International Researcher Helps Innovate Water-Efficient Tomatoes

Team Uses CRISPR Gene Editing to Alter Crop Without Affecting Yield

09 April 2024

When Purity Muchoki first joined Tel Aviv University (TAU) as an international master’s student in the plant sciences program, she knew it would be one of the best places for studying food security. This is also why she decided to stay on at TAU to pursue her PhD.

 

“My background is in crop protection,” says Muchoki, who is originally from Kenya.

 

“Israel is so well known for its agricultural breakthroughs and technologies, especially in the desert and the hardest of places – that’s why I wanted to come.” — Purity Muchoki

 

 

A Breakthrough in Water-Efficient Tomatoes

 

Recently, Muchoki also had an opportunity to be an integral part of a major food security research advancement at TAU. Working with her co-supervisors Prof. Shaul Yalovsky and Dr. Nir Sade, as well as former postdoctoral fellow Dr.
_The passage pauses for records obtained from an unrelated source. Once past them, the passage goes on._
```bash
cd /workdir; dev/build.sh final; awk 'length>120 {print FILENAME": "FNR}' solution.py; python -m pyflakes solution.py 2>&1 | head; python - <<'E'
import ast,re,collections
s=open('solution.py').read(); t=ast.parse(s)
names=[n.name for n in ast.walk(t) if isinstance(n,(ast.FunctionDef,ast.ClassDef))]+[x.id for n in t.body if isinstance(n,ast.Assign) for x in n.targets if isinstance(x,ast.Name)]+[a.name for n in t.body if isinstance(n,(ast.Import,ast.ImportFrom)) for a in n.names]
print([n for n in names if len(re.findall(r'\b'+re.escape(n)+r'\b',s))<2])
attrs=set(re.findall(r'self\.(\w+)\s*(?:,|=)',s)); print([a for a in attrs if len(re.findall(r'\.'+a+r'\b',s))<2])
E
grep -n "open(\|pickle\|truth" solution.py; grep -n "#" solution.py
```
Mallikarjuna Rao Puli, the group were able to grow tomatoes that use less water without affecting yield and quality.

 

“This directly helps the climate crisis because if you can have production of tomatoes with reduced water needs, and if you can develop them to grow with less water, you’re addressing not just water-use efficiency, but it’s a breakthrough in addressing the global issue of sustainability.” 

 

The team of researchers, who are from TAU’s School of Plant Sciences and Food Security, achieved their results by employing CRISPR genetic editing technology; they targeted a gene known as ROP9, whose elimination caused a partial closure of the stomata, ultimately leading to plants with reduced water loss by transpiration (i.e., the process of water evaporating from a plant’s leaves).

 

Manipulating the Tomato Plant’s Stomata

 

While the manipulation of the stomata to reduce a plant’s water loss is not novel, previously closing the stomata has resulted in the reduction of carbon dioxide uptake, which negatively affects plant growth – as carbon dioxide is needed for the production of sugar via photosynthesis.

 

By using CRISPR technology to edit the ROP9 gene and close the stomata only partially – with the closure mostly happening in the afternoon when the plant’s water loss is greatest, and with the stomata remaining open in the morning and afternoon so the plant can take in enough carbon dioxide – the TAU team were able to avoid any adverse effects on photosynthesis or crop quantity and quality.

 

Muchoki says the project took about five years. She was primarily responsible for checking the phenotypes, for growing the plants in the greenhouse and the field, and for studying how they behave at a cellular level.

 

“There was a lot of analysis to see the difference between the mutants and the wild types; we also had to answer the question – when you remove the ROP9 protein, what other proteins are affected … a lot of protein interaction and analysis needed to be done.”

 

The team additionally worked with researchers from Ben Gurion University and the University of Oregon on the project, and their findings were published in the academic journal Proceedings of the National Academy of Sciences (PNAS).

 

New Research Horizons

 

According to Muchoki, the research opens up many new research horizons. “There are so many applications to this research,” she says.

 

“For instance, tomatoes are in the family of potatoes and eggplants and the ROP9 gene is very close and similar to the genes in those plants – we can employ the same technology to improve other crops and use less water without affecting the yield.”

 

As for Muchoki’s next steps, she is working on wrapping up her PhD project this year and is pursuing potential postdoctoral opportunities. She would like to eventually establish her own lab, as well as create an agricultural company in Kenya.